I profeti della nebbia, l’estetica della caduta

Per capire il Rock che ama i cimiteri, dobbiamo partire dai suoi architetti. Il Post-Punk fu la prima vera risposta intellettuale, un lutto vestito con stivali anfibi e una bellezza disperata che sapeva di polvere e lacrime.

E chi ha eretto le cattedrali di questo suono se non The Cure?

Robert Smith è il nostro moderno confessore, un narratore ossessivo che usa il delay per descrivere l’eco di una vita perduta. Non servono vampiri con le zanne per la nostra notte: bastano le nebbie emotive di A Forest o la disperazione viscerale di Pornography per evocare un’atmosfera da “Caduta della Casa Usher”. I Cure hanno dimostrato che la tristezza non è una debolezza, ma l’estetica più potente e persistente del Rock.

L’incubo americano

Se l’Europa ci ha dato la poesia della malinconia, l’America ha risposto con la provocazione, prendendo l’horror da fumetto e trasformandolo in un manifesto rock ‘n’ roll sferzante.

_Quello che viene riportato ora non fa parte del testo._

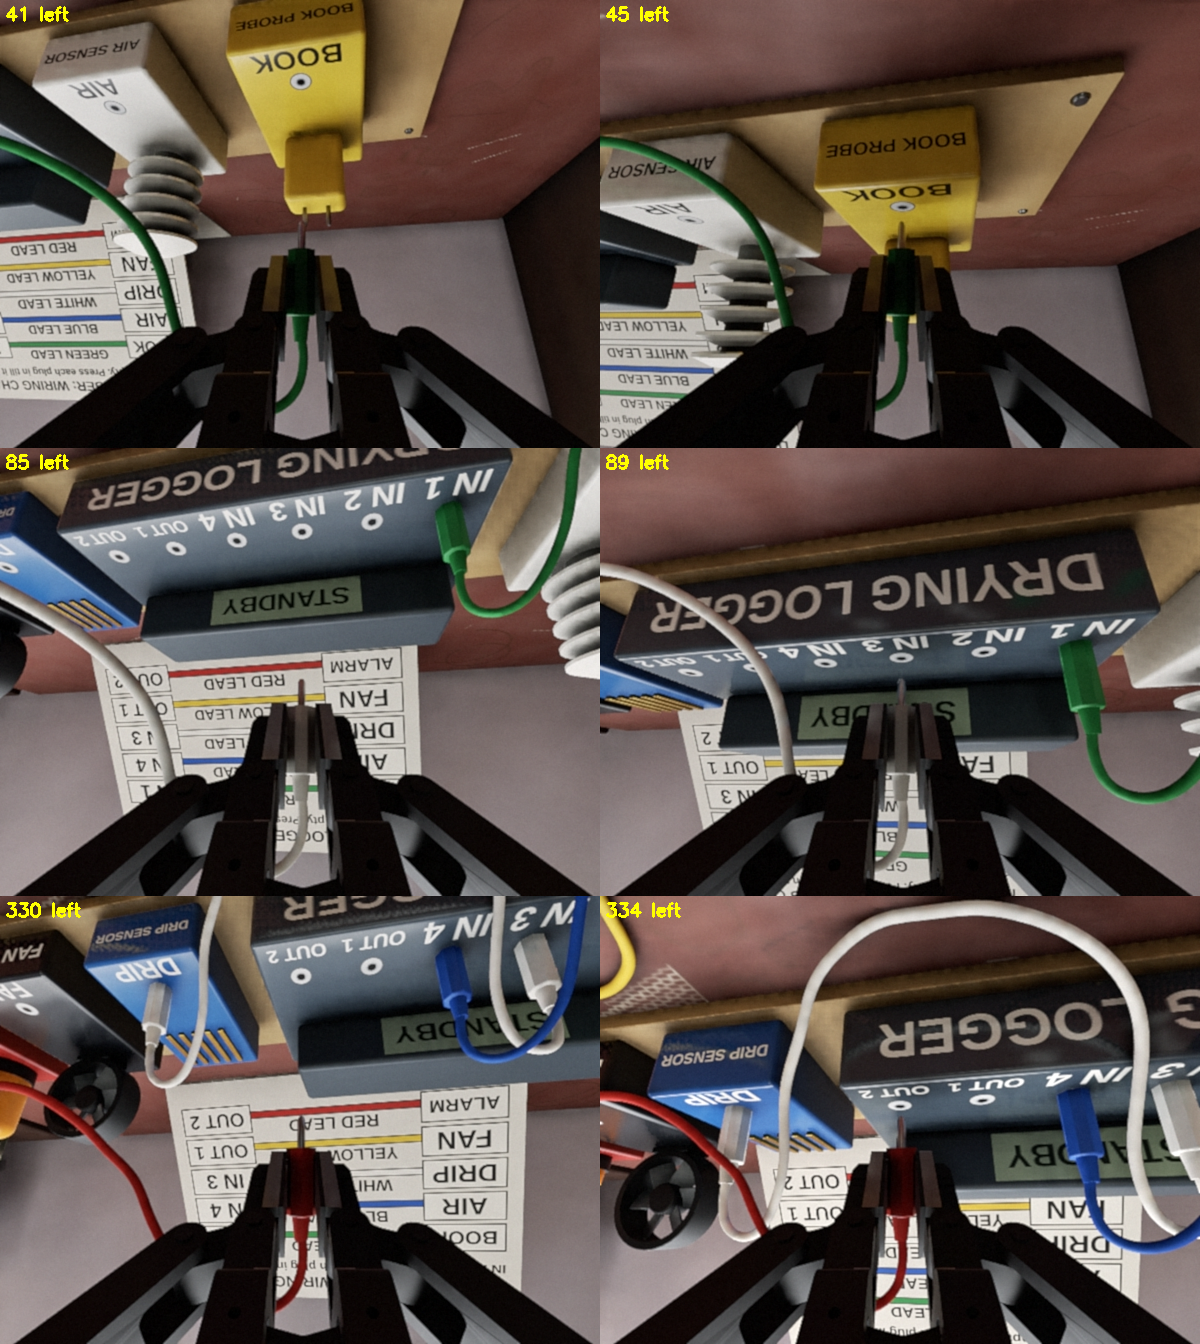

Il padre di tutto è Alice Cooper. Lui non ha solo cantato l’horror, l’ha portato in scena con ghigliottine, serpenti e sangue finto. Cooper è l’anello di congiunzione tra il teatro di Broadway e il garage rock: ha reso il macabro divertente, eccessivo e, soprattutto, una forma d’arte pop imprescindibile.

Sulla scia di Cooper è arrivato il Reverendo della paura mediatica: Marilyn Manson. La sua musica è l’horror rock fatto per scandalizzare. Manson ha trasformato il palcoscenico nel suo personale set di Tim Burton, elevando il macabro ad accessorio essenziale. E non è un caso che la sua influenza sia così profonda: i mondi oscuri e poetici del cinema (basta pensare a Danny Elfman e a Nightmare Before Christmas) ci hanno insegnato che l’orrore è sublime, se vestito con un dark-fantasy melodrammatico.

Il veleno dandy: amore maledetto e gotico nordico

Ma il vero Goth-Rock non muore mai, si fa romantico e si trasferisce al Nord, sotto zero. È qui che ritroviamo l’eco del genio letterario di Bram Stoker, l’uomo che, con Dracula, ci ha insegnato che il mostro ha l’eleganza del conte e la seduzione dell’immortale. Il Rock non poteva ignorare questo archetipo.

Artisti come i finlandesi The 69 Eyes, i veri “Vampiri di Helsinki”, hanno elevato l’estetica del rock and roll maledetto a manifesto notturno.

I loro connazionali H.I.M. e il loro “Love Metal” sono stati i maestri incontrastati. La loro intera discografia è un compendio di poesia Poeiana messa in musica, dove il Rock è un veleno dandy. L’amore, per Ville Valo, è una fatale, ineluttabile malattia romantica…

Spostandoci sempre in questa latitudine nordica, l’inquietudine di The Rasmus ha catturato il lato più subdolo dell’orrore: il terrore psicologico della solitudine. In The Shadows è l’analisi dell’isolamento, la ricerca disperata di un posto che non esiste. La prigione più spaventosa non è la tomba, ma la propria testa.

La sfarzosa apocalisse

Per chi cerca il massimo dell’eccesso, la vera bomba rock che spazza via la sala da concerto, si va nel territorio del Metal. I Nightwish, con la loro fusione di Metal e Opera, non creano musica: mettono in scena il massacro del buonsenso musicale.

Le loro tracce non sono semplici canzoni, ma muri sonori di disperazione controllata, pieni di riferimenti mitologici e di quella potenza lirica che ti strappa i vestiti di dosso e ti lascia in balia del Giorno dei Morti. La loro arte rende la morte non un silenzio, ma una sinfonia che squarcia il cielo e fa tremare le fondamenta del Metal.

Un patto col Rock

Il Rock Gotico ci ha insegnato che il macabro non è la fine, ma spesso l’inizio della leggenda. È l’unico genere che riesce a rendere il lutto rock ‘n’ roll e l’ossessione irresistibilmente affascinante.

E diciamocelo chiaro: se il Rock ‘n’ Roll classico ti vestiva di jeans strappati, il Gothic ti ha dato l’unica vera giustificazione intellettuale per vestirti di nero ogni giorno dell’anno. Non è tristezza. È un’uniforme chic, un atteggiamento disilluso che condivide l’eleganza di Morticia Addams e l’ironia amara dei Pulp (con la differenza che tu hai scelto un vestito nero, non un cappotto).

Ora, il vinile si è fermato. La puntina tace. La notte avanza. Ma sappiate che l’eco del basso di Robert Smith, la follia di Cooper e Manson, e il battito del cuore maledetto di Ville Valo sono qui per restare. Siete stati iniziati a questa liturgia, e non c’è ritorno. Buon viaggio nell’eternità oscura del Rock.